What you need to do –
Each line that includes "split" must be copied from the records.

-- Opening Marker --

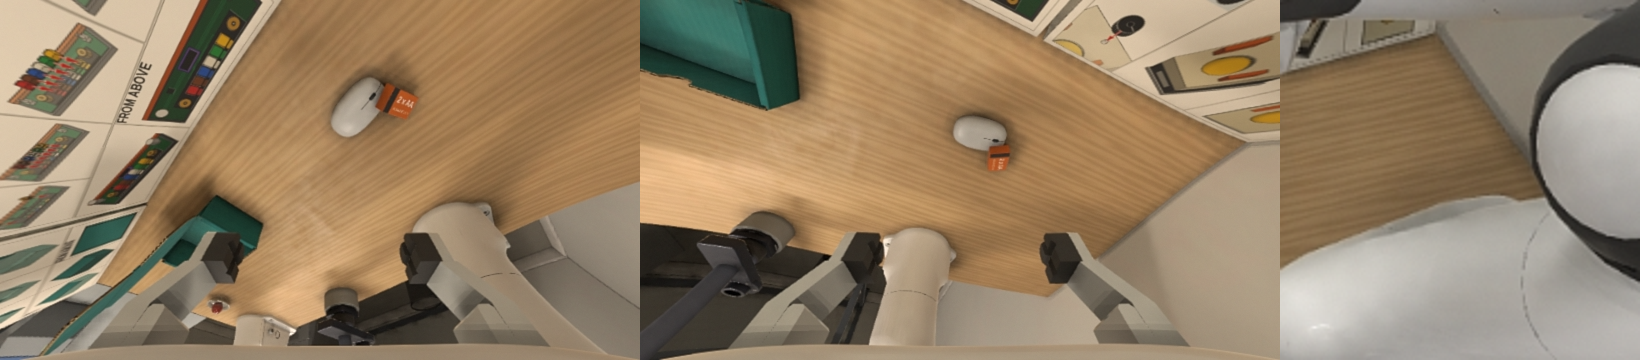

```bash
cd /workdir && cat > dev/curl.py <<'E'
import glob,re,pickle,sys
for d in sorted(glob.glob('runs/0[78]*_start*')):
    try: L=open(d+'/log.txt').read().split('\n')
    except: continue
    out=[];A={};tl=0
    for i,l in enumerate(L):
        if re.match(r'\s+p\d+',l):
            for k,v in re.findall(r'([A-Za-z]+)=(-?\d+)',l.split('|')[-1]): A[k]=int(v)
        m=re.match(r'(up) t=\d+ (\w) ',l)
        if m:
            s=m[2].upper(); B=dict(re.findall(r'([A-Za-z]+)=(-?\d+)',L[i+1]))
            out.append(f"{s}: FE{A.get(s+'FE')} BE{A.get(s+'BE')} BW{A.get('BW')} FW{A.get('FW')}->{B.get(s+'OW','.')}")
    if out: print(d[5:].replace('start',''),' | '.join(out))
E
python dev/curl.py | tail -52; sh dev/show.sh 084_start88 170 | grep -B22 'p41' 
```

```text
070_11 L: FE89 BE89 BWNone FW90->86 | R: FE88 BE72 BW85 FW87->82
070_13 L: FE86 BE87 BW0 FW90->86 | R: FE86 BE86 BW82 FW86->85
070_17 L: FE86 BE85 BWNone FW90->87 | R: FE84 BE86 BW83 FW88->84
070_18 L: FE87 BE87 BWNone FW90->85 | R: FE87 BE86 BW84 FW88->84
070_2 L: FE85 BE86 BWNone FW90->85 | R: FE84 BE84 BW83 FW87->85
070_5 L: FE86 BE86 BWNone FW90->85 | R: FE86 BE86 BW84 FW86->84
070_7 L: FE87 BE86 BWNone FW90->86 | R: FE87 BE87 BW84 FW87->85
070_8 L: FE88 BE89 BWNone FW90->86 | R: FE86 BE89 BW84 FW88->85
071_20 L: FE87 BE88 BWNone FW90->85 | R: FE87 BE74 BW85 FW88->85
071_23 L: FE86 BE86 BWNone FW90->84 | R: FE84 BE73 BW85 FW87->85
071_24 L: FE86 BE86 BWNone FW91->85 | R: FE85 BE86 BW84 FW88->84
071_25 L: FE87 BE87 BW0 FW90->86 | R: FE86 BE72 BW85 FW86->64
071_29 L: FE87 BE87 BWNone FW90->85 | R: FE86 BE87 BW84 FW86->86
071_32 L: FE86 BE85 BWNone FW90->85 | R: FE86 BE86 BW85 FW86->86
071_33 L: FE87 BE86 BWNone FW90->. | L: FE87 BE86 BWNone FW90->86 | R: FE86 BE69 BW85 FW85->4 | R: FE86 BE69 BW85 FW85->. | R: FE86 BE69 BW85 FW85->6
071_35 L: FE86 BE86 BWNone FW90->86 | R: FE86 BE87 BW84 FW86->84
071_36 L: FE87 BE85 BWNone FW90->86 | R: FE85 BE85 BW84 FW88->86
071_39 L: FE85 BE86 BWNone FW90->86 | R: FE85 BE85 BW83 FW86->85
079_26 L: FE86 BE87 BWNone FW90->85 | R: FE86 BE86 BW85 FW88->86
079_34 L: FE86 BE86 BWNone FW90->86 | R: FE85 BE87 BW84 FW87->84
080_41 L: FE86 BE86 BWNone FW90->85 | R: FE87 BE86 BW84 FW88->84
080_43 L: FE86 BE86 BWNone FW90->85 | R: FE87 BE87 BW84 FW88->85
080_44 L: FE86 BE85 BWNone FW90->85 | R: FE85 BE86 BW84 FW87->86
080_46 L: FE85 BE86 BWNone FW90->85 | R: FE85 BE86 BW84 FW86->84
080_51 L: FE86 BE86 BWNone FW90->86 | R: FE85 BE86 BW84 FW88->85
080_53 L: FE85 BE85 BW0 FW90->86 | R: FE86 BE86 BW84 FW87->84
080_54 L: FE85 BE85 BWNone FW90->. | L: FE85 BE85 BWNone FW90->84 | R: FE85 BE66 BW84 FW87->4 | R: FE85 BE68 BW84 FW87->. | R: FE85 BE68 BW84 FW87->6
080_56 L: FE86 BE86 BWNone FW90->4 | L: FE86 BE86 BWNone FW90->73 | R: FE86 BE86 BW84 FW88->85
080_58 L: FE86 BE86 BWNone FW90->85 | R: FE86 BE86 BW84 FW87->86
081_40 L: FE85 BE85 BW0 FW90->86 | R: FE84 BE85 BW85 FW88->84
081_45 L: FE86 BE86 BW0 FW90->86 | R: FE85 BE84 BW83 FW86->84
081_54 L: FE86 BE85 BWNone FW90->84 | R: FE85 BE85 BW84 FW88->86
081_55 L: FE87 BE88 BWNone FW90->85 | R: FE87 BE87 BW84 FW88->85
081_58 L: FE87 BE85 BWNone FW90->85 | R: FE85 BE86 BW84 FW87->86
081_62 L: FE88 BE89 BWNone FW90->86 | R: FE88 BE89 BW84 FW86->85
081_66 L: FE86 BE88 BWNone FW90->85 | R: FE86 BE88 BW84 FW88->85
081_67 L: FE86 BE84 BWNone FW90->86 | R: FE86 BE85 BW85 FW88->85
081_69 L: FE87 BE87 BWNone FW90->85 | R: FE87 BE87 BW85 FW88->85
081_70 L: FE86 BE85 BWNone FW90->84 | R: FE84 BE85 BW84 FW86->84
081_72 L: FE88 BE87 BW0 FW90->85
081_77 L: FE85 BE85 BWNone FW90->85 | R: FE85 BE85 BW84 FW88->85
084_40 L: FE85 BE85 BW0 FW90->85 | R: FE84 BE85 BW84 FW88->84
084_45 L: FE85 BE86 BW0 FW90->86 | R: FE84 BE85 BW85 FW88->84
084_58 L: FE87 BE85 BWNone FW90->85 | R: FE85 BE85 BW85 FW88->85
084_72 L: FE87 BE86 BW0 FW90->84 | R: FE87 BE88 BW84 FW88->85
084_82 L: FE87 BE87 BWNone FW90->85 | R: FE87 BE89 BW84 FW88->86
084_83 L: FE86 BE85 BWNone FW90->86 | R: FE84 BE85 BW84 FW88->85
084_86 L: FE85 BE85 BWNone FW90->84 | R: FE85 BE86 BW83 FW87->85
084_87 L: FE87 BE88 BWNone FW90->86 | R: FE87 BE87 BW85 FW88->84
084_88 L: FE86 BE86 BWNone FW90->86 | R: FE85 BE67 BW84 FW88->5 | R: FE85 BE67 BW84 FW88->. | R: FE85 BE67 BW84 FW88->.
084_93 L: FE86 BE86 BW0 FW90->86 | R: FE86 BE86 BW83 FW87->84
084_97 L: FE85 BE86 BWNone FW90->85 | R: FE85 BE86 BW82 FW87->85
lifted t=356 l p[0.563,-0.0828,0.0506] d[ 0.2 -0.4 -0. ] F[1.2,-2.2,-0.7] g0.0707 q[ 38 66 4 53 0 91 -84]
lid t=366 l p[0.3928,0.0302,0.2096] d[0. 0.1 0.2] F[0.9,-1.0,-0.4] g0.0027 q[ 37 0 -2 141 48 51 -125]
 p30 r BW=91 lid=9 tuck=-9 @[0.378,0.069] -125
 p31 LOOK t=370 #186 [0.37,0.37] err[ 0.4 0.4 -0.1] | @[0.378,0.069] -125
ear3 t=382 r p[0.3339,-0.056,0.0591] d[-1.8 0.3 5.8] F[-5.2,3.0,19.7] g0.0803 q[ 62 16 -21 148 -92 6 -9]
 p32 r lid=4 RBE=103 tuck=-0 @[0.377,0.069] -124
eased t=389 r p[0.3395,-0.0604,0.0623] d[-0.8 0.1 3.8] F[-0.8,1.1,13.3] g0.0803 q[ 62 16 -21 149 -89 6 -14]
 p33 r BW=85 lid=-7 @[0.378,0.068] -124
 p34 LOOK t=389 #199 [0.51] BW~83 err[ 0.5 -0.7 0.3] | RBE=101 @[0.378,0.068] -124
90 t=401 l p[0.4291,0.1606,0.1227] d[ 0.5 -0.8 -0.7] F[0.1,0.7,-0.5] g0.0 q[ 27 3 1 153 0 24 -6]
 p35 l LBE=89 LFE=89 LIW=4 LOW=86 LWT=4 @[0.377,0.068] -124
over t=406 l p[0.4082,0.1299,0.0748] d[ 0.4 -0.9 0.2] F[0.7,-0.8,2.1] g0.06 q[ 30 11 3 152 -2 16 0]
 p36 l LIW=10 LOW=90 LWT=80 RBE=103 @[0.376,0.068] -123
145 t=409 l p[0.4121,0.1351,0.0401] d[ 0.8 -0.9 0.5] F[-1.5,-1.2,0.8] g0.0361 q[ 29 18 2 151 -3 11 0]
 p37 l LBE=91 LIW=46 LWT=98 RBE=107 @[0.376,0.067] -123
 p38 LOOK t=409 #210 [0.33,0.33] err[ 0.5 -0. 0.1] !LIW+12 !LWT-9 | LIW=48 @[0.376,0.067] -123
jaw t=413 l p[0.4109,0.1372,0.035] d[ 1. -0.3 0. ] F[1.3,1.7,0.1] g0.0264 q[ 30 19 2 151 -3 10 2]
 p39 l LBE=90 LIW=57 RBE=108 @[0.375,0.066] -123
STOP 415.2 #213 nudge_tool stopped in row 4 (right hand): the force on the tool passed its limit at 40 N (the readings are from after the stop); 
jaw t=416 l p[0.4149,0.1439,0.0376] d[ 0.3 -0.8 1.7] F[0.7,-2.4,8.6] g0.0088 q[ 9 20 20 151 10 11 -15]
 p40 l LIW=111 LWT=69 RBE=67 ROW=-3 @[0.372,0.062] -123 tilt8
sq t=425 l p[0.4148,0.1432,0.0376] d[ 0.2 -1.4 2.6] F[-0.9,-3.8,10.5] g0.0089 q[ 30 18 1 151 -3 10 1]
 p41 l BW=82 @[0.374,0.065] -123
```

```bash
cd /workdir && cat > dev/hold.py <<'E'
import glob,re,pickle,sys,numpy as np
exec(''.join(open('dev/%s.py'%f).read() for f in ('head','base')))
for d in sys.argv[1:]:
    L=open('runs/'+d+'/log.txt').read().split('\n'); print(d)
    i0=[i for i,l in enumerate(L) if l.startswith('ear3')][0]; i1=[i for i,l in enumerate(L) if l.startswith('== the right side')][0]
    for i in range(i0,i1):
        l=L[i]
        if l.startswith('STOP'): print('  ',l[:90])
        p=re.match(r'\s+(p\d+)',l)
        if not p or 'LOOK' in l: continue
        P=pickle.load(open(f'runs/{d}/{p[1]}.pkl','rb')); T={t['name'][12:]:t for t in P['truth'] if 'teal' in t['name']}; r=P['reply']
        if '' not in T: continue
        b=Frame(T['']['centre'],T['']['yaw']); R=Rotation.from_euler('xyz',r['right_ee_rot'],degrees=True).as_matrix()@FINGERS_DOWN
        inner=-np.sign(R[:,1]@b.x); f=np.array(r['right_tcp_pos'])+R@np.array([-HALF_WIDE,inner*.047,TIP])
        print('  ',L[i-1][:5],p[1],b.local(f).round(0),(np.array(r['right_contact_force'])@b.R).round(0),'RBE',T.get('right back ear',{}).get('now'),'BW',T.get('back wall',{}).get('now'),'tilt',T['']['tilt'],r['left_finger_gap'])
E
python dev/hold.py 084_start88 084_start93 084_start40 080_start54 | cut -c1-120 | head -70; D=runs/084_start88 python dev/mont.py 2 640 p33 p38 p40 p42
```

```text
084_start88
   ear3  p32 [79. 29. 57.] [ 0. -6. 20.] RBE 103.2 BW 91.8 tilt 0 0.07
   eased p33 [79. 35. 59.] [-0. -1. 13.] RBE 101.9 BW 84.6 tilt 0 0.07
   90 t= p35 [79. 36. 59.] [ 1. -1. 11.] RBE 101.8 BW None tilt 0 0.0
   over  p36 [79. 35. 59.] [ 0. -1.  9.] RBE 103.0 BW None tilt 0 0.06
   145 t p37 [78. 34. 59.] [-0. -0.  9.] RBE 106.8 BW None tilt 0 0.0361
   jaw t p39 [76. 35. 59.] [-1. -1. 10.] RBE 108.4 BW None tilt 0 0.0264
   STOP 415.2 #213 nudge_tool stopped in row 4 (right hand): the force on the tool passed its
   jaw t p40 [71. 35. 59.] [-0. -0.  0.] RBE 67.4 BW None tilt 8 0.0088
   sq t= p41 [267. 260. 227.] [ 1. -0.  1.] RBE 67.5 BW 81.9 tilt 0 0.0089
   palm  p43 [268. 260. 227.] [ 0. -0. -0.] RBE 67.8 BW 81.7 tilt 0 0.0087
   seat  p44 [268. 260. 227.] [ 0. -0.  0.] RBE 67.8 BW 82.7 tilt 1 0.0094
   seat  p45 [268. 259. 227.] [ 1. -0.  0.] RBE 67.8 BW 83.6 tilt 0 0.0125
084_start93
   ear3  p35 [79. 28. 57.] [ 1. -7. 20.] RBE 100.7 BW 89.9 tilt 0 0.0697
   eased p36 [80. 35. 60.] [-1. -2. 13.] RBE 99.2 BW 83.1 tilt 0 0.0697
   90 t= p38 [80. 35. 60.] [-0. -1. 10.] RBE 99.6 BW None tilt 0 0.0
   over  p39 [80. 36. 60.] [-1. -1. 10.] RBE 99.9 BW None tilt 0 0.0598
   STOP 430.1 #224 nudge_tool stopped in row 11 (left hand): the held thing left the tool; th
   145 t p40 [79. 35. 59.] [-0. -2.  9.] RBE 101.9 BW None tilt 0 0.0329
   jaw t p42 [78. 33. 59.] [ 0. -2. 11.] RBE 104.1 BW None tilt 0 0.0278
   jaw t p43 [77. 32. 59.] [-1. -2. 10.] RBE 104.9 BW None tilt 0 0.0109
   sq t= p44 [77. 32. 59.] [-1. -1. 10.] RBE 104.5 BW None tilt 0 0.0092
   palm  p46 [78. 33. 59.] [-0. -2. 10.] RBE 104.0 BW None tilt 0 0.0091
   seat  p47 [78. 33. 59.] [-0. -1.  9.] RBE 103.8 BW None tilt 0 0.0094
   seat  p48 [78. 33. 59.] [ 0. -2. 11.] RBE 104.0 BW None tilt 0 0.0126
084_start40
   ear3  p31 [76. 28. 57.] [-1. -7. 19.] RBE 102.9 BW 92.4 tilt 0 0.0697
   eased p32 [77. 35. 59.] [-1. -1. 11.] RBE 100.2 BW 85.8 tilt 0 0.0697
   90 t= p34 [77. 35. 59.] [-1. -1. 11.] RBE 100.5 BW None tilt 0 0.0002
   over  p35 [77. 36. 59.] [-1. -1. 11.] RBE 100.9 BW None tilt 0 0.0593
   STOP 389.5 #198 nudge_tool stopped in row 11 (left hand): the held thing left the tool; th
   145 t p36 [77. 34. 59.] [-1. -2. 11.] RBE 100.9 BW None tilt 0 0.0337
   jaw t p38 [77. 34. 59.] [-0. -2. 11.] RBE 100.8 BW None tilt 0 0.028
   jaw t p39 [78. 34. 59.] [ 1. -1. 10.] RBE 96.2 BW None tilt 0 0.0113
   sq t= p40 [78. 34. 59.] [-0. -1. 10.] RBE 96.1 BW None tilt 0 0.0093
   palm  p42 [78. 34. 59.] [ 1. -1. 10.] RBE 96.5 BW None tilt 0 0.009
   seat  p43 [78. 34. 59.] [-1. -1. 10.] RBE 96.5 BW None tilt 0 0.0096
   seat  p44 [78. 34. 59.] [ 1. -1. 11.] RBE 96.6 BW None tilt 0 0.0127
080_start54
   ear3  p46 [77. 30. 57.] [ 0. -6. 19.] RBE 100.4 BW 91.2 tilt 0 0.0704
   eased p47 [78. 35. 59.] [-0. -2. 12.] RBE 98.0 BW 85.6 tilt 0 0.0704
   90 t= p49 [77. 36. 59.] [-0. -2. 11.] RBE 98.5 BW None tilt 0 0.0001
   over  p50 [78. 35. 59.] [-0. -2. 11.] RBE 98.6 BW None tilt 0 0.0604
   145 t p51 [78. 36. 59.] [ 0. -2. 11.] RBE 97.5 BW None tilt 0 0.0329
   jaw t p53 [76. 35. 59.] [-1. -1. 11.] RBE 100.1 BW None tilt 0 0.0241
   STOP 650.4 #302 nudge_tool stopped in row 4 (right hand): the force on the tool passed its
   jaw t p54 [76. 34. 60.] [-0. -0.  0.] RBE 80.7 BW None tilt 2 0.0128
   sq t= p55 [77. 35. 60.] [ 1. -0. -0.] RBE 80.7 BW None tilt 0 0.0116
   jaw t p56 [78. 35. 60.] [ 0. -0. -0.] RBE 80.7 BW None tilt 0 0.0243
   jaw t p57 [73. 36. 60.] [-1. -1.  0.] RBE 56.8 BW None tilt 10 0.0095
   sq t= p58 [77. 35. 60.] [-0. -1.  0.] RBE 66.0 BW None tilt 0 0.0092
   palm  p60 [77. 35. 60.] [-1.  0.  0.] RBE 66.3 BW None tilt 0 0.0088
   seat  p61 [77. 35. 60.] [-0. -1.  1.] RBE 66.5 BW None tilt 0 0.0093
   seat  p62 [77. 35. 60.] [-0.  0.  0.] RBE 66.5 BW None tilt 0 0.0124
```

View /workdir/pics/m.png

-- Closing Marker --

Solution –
    try: L=open(d+'/log.txt').read().split('\n')
            for k,v in re.findall(r'([A-Za-z]+)=(-?\d+)',l.split('|')[-1]): A[k]=int(v)
    L=open('runs/'+d+'/log.txt').read().split('\n'); print(d)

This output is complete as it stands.